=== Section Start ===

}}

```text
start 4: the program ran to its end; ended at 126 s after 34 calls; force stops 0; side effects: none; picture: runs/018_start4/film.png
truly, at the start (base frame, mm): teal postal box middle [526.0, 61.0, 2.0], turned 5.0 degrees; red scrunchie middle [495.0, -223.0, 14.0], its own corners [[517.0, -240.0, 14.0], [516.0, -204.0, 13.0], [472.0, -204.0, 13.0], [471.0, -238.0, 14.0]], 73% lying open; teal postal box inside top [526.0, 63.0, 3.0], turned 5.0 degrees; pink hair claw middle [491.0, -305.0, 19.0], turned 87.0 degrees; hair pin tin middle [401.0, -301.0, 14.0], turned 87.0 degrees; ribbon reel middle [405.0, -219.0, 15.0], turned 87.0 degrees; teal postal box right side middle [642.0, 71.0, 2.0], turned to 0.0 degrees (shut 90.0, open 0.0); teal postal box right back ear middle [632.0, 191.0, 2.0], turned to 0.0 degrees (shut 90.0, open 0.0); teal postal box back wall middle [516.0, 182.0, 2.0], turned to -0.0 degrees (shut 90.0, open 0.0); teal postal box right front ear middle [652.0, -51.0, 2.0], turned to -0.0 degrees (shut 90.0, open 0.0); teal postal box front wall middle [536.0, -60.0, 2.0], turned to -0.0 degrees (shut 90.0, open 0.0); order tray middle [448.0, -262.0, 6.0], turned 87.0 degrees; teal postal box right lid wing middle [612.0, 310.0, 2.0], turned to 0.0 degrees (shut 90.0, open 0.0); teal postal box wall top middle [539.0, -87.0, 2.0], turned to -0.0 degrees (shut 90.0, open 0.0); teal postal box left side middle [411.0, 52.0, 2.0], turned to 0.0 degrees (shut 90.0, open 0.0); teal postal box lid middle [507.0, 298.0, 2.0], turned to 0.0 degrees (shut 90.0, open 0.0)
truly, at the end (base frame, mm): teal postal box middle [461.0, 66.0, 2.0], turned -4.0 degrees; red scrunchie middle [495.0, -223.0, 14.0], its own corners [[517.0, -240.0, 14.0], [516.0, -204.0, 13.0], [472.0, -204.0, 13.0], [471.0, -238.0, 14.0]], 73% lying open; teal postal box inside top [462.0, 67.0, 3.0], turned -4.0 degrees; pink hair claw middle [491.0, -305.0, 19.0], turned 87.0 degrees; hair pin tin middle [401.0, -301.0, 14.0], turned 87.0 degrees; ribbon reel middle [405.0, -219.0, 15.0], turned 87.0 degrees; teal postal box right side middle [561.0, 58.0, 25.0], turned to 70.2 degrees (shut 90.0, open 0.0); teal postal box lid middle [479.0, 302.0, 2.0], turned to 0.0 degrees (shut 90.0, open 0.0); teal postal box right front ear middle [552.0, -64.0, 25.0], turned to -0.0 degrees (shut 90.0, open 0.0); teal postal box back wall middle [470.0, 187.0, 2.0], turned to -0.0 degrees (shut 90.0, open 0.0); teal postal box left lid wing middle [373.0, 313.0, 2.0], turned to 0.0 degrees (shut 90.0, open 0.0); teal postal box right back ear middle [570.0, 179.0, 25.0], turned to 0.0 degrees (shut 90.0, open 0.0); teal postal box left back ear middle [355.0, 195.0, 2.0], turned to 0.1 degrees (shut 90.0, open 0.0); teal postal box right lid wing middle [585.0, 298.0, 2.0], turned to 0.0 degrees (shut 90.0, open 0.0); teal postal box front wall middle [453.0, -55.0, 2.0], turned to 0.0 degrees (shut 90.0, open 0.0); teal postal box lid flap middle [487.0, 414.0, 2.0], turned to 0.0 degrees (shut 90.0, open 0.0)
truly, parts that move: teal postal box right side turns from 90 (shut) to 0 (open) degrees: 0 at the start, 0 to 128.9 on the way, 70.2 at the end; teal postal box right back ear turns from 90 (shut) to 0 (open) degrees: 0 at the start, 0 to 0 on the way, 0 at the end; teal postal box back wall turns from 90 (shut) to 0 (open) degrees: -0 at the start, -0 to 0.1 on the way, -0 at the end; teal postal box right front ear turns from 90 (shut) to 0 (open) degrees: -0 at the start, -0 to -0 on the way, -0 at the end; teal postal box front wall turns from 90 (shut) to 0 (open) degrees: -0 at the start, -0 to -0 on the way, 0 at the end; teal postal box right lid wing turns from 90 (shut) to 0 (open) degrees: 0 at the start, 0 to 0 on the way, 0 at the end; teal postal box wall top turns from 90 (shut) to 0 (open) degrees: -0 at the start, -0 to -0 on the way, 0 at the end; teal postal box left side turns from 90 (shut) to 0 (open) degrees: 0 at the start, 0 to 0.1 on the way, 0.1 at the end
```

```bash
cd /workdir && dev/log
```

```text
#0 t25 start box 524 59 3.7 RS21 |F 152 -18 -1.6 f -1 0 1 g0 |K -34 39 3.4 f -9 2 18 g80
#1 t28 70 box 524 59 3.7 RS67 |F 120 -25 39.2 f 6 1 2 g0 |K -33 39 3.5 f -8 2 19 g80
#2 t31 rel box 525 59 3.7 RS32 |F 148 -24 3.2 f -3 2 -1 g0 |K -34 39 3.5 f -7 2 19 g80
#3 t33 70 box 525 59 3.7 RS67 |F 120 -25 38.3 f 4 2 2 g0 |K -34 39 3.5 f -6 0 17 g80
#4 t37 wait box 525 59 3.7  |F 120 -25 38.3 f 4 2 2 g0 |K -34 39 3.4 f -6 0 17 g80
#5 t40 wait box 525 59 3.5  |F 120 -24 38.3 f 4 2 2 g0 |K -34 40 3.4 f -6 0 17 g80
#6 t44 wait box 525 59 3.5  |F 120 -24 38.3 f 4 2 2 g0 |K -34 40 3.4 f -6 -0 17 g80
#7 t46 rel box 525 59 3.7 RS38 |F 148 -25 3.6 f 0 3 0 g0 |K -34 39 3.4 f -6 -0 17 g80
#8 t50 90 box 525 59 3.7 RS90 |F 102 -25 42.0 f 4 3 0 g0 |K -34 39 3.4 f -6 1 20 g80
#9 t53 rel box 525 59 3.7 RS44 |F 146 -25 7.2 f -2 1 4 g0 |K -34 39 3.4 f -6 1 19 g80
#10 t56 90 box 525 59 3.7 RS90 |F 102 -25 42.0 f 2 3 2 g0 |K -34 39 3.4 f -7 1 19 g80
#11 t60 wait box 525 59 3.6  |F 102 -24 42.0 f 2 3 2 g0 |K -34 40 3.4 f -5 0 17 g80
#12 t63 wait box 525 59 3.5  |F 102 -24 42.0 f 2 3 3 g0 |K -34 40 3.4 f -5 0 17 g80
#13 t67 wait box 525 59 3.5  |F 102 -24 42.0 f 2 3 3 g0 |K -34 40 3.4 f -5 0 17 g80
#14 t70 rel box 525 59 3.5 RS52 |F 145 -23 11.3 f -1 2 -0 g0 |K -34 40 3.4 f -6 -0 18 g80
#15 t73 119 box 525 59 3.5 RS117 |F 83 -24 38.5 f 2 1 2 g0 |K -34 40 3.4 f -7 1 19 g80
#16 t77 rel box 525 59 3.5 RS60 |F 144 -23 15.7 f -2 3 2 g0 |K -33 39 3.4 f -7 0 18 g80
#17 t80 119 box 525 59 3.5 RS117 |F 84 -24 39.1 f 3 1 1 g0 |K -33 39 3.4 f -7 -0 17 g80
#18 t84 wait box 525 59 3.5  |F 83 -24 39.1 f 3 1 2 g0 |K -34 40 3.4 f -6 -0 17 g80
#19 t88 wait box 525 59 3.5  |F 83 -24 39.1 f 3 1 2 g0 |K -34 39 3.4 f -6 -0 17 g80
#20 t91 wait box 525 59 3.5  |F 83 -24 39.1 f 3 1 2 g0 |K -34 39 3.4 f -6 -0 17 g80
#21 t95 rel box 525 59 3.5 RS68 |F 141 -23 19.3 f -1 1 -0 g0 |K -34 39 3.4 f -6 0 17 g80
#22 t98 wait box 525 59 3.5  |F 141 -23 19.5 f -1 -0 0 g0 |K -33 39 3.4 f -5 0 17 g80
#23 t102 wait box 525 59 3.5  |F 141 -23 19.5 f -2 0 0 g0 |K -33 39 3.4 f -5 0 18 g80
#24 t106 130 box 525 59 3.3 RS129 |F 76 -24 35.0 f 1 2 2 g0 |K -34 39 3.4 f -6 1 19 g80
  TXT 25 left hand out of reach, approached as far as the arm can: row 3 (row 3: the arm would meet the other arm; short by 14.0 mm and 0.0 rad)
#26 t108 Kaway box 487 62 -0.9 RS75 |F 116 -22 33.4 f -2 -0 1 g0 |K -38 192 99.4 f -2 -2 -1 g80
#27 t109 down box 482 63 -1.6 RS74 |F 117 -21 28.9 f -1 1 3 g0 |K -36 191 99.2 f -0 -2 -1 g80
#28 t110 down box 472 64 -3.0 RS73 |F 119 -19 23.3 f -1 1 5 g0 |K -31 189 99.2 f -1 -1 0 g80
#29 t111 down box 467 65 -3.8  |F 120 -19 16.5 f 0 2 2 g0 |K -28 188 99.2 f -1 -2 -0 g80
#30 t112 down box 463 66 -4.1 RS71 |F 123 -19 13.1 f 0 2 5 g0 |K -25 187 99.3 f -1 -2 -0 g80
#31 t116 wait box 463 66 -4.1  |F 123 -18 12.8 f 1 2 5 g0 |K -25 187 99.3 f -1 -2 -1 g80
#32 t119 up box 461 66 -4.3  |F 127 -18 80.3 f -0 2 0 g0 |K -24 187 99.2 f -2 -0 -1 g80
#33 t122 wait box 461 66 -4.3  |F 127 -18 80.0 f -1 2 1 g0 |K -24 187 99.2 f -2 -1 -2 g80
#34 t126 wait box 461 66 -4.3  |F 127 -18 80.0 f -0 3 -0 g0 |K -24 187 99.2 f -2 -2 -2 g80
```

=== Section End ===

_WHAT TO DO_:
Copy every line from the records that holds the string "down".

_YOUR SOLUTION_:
#27 t109 down box 482 63 -1.6 RS74 |F 117 -21 28.9 f -1 1 3 g0 |K -36 191 99.2 f -0 -2 -1 g80
#28 t110 down box 472 64 -3.0 RS73 |F 119 -19 23.3 f -1 1 5 g0 |K -31 189 99.2 f -1 -1 0 g80
#29 t111 down box 467 65 -3.8  |F 120 -19 16.5 f 0 2 2 g0 |K -28 188 99.2 f -1 -2 -0 g80
#30 t112 down box 463 66 -4.1 RS71 |F 123 -19 13.1 f 0 2 5 g0 |K -25 187 99.3 f -1 -2 -0 g80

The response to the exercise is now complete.